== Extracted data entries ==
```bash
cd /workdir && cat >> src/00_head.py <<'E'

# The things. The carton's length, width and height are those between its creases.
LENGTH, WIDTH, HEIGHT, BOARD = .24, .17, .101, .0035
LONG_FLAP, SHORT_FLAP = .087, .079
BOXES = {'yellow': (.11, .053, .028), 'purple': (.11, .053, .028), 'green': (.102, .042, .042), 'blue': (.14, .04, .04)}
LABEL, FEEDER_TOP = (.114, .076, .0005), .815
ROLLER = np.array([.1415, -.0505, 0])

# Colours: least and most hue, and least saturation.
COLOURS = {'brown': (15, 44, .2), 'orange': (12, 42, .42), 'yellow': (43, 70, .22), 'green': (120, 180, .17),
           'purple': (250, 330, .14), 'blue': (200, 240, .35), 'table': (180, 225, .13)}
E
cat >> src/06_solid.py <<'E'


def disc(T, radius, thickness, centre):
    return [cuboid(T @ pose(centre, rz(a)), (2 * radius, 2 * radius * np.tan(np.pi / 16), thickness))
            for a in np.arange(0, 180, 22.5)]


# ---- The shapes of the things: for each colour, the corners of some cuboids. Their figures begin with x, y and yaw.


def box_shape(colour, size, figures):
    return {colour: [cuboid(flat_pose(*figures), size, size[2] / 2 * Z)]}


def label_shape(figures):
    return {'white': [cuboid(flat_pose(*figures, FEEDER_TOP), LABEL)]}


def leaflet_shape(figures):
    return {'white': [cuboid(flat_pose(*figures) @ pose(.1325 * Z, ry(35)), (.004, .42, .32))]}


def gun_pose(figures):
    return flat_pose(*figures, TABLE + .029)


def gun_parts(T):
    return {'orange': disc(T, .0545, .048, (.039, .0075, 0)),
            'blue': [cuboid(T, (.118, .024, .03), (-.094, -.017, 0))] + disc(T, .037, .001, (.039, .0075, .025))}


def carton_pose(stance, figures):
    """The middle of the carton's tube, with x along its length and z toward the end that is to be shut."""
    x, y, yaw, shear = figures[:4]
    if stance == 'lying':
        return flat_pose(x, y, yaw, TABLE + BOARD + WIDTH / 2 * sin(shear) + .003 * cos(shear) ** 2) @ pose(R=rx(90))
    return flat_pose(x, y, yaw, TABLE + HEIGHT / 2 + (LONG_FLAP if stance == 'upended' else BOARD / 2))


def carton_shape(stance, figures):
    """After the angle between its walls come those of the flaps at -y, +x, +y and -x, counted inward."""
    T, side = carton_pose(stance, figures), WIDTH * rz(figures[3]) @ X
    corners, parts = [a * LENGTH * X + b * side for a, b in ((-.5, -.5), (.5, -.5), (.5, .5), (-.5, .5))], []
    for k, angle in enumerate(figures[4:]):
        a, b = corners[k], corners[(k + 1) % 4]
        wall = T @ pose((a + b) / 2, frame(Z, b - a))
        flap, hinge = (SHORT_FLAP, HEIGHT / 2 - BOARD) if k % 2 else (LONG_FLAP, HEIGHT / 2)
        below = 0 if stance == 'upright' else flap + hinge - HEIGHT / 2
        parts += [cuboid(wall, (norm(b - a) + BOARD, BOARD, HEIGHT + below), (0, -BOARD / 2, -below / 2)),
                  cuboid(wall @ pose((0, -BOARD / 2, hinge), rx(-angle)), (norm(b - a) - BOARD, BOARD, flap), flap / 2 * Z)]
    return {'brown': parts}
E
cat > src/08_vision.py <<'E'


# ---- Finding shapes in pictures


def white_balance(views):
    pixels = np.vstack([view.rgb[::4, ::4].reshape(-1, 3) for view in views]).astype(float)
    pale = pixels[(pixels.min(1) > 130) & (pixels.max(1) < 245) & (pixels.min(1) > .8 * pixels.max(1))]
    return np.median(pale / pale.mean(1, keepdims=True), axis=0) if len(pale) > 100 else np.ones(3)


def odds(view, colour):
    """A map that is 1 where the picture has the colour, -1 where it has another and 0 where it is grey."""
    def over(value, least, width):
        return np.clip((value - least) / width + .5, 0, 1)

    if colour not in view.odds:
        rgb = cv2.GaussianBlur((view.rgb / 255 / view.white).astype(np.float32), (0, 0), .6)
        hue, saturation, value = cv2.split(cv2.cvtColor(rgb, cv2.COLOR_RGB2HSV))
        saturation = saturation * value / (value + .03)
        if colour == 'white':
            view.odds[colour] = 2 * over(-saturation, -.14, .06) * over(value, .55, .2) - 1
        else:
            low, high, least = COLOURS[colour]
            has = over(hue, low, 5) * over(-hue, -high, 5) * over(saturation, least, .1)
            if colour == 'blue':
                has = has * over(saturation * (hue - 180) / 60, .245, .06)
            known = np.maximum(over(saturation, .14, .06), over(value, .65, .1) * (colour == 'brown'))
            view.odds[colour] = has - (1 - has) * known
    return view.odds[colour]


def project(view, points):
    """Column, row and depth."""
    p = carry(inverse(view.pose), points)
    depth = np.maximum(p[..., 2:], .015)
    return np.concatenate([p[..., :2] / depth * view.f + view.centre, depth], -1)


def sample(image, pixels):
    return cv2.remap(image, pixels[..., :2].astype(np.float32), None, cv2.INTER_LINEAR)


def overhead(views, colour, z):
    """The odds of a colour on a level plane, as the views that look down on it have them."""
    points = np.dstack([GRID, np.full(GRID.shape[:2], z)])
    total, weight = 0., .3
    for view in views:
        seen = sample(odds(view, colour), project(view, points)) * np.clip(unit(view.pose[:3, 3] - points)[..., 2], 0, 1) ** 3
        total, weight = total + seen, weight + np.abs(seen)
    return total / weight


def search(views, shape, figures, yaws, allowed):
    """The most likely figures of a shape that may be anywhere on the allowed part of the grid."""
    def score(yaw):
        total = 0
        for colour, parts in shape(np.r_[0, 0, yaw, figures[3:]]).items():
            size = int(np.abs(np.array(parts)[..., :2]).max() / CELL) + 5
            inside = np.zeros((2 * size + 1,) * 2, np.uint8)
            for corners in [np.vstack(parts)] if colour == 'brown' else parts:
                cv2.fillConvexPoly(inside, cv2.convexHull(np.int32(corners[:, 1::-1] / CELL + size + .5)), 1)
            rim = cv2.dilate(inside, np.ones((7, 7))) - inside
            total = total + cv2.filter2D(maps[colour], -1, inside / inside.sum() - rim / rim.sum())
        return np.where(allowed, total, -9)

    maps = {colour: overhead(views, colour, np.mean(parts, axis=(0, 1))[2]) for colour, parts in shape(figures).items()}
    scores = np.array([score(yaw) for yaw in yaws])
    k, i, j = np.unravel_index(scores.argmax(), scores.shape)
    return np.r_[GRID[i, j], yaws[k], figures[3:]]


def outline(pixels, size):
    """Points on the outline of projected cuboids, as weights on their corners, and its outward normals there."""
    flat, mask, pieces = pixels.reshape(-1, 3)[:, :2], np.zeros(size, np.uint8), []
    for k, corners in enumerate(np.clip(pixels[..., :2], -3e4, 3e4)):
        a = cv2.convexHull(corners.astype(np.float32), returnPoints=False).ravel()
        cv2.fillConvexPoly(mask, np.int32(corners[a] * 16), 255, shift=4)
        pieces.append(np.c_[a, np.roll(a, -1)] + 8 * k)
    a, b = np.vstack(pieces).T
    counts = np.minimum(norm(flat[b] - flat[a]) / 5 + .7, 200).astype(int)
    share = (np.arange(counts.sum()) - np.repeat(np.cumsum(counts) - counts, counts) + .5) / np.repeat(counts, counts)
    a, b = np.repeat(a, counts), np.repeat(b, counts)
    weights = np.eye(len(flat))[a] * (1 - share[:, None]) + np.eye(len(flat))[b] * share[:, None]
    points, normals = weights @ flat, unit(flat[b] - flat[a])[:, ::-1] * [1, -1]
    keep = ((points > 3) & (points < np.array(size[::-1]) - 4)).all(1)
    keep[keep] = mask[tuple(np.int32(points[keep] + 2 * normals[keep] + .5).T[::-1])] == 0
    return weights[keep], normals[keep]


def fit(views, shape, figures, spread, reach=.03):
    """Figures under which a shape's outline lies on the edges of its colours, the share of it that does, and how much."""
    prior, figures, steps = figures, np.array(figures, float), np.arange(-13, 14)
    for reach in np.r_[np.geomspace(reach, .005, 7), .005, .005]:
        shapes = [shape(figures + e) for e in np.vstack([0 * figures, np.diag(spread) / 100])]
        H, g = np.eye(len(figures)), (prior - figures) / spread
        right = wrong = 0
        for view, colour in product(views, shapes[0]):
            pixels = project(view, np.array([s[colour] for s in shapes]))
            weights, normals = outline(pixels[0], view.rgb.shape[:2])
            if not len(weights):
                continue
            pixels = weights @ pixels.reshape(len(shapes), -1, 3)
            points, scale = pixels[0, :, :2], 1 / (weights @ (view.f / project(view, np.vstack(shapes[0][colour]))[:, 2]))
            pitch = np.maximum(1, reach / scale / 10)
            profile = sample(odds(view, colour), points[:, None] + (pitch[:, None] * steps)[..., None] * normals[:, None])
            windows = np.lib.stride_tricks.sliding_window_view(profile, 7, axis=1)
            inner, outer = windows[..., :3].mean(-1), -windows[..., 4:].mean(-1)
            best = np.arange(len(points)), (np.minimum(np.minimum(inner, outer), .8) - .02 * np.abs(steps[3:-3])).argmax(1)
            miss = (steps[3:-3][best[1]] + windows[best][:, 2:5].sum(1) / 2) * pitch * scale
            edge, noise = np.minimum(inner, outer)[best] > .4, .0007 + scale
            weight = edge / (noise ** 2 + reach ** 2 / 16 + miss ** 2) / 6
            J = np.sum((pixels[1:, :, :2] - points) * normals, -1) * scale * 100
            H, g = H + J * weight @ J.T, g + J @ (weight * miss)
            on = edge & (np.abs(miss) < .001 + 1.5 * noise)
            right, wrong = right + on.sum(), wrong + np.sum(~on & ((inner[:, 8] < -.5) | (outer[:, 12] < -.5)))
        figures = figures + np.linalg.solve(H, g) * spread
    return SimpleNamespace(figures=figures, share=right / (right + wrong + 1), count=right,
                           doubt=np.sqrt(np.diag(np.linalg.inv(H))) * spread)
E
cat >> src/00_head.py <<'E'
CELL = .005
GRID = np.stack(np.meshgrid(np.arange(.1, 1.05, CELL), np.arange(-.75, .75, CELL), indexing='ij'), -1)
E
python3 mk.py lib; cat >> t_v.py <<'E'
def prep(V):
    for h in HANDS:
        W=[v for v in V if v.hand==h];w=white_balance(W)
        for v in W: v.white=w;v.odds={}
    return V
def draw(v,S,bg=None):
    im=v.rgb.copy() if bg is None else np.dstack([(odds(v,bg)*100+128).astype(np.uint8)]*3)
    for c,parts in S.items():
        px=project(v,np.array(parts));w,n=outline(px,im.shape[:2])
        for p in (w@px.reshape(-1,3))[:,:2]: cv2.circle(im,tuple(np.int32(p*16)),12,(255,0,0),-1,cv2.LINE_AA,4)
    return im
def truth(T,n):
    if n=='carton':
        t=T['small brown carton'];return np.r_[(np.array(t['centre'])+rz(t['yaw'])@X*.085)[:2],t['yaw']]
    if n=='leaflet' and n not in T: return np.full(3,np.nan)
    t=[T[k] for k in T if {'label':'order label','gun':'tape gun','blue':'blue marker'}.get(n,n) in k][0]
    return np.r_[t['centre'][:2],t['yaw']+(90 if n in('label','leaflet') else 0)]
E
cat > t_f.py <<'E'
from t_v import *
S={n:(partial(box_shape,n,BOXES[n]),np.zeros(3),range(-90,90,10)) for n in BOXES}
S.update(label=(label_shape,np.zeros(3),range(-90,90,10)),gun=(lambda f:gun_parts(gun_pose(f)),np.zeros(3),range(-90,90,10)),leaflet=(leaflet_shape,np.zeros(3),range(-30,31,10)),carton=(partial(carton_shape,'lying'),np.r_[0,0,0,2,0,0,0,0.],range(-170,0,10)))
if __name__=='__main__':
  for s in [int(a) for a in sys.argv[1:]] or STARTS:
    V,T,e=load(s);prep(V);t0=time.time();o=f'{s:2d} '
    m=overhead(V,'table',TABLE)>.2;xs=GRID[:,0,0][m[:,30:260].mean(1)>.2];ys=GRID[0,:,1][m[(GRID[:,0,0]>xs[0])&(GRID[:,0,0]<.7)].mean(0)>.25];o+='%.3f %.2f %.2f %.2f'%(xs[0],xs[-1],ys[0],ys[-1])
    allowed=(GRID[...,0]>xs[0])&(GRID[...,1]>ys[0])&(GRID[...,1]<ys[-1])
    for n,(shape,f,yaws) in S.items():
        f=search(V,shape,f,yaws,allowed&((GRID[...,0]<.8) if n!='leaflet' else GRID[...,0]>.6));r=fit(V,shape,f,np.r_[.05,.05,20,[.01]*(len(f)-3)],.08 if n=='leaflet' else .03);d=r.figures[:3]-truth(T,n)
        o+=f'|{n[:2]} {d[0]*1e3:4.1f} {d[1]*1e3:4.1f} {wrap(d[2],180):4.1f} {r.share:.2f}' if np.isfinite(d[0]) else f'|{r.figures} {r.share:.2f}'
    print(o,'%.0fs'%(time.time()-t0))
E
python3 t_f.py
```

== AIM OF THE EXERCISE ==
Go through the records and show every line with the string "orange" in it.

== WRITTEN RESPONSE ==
COLOURS = {'brown': (15, 44, .2), 'orange': (12, 42, .42), 'yellow': (43, 70, .22), 'green': (120, 180, .17),
    return {'orange': disc(T, .0545, .048, (.039, .0075, 0)),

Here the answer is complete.